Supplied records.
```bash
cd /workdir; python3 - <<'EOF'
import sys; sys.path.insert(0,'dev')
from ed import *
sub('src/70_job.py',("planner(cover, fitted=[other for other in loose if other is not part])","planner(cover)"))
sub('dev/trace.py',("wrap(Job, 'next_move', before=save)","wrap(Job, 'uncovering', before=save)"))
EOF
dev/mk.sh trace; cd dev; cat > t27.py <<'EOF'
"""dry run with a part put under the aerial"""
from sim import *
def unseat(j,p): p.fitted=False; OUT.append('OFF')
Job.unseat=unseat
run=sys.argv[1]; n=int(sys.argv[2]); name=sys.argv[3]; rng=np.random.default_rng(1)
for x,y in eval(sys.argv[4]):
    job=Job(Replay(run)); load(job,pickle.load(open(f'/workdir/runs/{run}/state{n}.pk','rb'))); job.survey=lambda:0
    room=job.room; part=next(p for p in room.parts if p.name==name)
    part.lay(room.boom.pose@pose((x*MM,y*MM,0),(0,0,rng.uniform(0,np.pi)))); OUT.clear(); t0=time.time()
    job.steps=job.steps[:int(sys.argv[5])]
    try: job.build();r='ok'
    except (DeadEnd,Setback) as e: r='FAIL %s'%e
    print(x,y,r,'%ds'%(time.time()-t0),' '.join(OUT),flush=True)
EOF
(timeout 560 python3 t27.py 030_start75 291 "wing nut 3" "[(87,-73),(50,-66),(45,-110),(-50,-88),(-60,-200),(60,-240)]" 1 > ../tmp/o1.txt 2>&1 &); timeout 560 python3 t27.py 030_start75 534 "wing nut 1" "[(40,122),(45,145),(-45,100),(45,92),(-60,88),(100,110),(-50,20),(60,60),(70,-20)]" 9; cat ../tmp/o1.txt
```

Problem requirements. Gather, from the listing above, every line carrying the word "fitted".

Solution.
sub('src/70_job.py',("planner(cover, fitted=[other for other in loose if other is not part])","planner(cover)"))
def unseat(j,p): p.fitted=False; OUT.append('OFF')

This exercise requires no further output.